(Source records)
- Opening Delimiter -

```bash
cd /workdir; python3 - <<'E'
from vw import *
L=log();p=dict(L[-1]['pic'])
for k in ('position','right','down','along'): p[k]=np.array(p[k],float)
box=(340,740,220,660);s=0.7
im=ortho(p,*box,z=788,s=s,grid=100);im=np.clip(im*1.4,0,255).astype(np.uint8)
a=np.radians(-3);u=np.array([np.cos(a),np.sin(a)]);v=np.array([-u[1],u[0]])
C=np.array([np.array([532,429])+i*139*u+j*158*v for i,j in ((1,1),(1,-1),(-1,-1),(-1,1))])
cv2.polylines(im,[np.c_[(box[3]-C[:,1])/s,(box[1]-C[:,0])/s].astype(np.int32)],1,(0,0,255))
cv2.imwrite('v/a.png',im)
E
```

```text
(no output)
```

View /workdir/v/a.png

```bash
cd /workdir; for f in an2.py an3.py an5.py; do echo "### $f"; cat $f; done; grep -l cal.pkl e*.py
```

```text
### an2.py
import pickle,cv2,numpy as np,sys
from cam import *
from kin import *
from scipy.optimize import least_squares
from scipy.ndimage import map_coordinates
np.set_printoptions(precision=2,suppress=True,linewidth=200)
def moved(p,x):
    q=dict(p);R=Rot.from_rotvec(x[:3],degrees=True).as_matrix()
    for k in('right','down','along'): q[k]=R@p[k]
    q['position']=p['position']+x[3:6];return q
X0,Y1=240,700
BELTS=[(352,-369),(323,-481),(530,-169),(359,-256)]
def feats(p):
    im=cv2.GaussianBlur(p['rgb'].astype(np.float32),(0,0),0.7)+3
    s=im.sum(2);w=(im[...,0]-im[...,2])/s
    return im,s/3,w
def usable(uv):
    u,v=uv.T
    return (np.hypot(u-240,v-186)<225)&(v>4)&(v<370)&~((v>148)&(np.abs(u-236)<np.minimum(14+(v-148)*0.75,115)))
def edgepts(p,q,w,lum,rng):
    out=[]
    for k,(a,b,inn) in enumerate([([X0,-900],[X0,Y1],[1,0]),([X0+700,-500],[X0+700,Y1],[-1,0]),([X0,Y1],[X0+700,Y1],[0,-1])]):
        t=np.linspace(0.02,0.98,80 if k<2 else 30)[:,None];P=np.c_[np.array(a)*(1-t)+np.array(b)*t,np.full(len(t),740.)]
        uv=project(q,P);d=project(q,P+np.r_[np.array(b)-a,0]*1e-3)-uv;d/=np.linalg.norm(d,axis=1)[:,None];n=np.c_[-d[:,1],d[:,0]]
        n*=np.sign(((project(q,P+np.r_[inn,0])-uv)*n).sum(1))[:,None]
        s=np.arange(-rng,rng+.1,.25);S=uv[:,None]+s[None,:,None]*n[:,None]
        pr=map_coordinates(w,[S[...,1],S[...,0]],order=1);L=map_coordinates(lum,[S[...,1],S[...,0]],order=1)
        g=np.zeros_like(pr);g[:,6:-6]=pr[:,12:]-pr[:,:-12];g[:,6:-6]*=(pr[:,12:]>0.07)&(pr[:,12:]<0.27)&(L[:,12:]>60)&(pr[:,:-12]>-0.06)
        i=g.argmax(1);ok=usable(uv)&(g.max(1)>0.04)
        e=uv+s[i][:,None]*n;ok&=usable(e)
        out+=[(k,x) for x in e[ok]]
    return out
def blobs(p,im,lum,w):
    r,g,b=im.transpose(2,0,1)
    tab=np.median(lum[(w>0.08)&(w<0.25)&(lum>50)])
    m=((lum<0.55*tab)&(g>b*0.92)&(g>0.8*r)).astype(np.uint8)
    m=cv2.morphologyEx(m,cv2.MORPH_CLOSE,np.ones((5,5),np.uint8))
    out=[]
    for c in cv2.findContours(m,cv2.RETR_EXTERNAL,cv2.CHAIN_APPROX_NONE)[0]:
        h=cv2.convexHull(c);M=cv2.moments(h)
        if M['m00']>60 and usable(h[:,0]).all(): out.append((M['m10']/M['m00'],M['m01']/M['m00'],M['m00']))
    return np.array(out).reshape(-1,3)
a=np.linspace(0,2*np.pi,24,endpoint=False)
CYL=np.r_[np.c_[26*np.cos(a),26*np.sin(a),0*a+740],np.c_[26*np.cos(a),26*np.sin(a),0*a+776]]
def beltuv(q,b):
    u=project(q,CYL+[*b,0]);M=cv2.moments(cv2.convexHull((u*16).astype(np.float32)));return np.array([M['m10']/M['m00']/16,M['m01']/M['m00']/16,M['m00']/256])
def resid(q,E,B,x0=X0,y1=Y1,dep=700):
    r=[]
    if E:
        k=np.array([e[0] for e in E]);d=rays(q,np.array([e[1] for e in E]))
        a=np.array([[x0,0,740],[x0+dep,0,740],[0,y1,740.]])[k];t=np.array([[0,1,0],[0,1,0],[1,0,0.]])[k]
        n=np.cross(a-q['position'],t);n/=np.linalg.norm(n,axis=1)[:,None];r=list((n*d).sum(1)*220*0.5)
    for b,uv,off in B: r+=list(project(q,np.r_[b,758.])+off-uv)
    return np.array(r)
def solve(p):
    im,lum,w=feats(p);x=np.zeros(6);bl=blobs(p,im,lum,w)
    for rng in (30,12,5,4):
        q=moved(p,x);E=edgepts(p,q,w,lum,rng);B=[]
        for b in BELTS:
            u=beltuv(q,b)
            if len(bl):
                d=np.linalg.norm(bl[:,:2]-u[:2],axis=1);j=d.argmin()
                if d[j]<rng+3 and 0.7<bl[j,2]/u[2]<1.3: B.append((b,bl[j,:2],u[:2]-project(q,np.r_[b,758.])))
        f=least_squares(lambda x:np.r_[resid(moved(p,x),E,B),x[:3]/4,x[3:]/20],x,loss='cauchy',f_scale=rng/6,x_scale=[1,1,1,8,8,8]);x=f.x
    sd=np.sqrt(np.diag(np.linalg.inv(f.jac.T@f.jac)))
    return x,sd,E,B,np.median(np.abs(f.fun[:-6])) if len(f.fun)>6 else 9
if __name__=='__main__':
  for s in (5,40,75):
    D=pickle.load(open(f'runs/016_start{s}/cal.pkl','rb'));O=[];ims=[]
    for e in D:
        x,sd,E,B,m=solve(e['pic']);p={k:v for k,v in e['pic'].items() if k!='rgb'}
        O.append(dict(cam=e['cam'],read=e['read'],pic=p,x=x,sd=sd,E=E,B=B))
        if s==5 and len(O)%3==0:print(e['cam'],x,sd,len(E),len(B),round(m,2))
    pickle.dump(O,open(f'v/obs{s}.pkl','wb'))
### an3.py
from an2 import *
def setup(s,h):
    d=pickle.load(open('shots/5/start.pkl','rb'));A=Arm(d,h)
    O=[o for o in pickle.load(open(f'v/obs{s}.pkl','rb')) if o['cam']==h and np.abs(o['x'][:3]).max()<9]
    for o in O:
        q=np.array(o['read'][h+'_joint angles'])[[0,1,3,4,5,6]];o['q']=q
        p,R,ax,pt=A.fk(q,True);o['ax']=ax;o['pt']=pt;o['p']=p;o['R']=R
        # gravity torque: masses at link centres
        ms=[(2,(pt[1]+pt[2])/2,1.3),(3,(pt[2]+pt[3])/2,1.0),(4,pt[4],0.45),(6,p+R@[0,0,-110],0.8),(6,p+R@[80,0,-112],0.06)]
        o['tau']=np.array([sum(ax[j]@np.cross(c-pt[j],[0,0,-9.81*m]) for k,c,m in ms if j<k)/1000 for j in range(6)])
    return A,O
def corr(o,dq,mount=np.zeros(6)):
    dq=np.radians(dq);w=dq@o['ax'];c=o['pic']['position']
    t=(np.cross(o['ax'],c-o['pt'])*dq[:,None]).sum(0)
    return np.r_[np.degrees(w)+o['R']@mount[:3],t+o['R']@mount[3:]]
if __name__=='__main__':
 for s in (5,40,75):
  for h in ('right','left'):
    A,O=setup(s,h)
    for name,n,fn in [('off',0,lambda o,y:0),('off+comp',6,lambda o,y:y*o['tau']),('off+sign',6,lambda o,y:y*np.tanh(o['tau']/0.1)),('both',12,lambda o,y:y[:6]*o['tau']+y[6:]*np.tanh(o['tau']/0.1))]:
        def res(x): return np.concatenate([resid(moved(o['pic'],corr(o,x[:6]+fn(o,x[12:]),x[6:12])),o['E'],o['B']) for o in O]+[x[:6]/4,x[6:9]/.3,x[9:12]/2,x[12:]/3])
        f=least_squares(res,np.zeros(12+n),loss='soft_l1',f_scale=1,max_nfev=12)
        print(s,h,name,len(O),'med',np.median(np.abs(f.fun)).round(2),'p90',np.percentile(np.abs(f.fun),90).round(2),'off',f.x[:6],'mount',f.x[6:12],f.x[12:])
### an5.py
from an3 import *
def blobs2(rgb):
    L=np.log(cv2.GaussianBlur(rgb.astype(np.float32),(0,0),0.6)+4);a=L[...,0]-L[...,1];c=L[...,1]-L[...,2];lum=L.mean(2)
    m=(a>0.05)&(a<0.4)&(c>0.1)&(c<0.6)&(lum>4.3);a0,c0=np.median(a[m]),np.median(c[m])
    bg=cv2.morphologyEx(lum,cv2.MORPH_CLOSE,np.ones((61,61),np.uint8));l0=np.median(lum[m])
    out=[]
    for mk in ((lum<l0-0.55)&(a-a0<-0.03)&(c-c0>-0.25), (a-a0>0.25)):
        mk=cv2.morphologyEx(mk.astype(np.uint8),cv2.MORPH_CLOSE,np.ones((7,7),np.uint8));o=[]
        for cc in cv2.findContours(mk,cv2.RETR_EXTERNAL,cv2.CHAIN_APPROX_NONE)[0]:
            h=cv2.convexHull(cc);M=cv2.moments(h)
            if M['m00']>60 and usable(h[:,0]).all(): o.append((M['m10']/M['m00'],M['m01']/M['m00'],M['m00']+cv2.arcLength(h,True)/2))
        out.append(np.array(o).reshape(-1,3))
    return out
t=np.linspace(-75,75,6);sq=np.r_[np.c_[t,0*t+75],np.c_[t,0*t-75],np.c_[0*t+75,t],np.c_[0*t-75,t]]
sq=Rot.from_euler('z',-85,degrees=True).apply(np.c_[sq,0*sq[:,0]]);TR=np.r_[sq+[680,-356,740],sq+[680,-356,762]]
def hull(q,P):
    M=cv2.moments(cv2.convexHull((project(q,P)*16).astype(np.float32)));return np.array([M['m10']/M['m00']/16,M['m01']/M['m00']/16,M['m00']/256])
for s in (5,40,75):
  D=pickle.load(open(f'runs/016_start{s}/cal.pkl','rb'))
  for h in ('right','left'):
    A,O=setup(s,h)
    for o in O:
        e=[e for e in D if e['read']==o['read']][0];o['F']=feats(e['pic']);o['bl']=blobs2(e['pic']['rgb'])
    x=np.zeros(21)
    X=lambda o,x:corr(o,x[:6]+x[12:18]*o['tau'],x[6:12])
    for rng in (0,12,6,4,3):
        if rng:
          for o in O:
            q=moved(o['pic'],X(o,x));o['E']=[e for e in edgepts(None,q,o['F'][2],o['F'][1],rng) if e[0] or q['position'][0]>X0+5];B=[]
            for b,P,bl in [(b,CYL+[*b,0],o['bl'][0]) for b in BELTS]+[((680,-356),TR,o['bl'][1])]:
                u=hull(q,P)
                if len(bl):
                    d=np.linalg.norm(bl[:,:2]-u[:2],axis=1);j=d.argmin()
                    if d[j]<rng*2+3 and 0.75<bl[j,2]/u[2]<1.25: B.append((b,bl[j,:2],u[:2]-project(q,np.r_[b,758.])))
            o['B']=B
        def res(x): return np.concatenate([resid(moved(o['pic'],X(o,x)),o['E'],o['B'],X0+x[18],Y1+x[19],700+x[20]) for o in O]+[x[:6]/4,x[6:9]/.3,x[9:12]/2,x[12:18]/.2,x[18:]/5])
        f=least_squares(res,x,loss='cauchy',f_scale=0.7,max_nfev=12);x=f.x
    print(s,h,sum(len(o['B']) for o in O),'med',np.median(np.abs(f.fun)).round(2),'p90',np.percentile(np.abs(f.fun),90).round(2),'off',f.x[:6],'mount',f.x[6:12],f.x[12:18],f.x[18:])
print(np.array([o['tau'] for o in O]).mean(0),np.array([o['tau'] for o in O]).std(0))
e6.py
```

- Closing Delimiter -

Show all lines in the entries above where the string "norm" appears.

        uv=project(q,P);d=project(q,P+np.r_[np.array(b)-a,0]*1e-3)-uv;d/=np.linalg.norm(d,axis=1)[:,None];n=np.c_[-d[:,1],d[:,0]]
        n=np.cross(a-q['position'],t);n/=np.linalg.norm(n,axis=1)[:,None];r=list((n*d).sum(1)*220*0.5)
                d=np.linalg.norm(bl[:,:2]-u[:2],axis=1);j=d.argmin()
                    d=np.linalg.norm(bl[:,:2]-u[:2],axis=1);j=d.argmin()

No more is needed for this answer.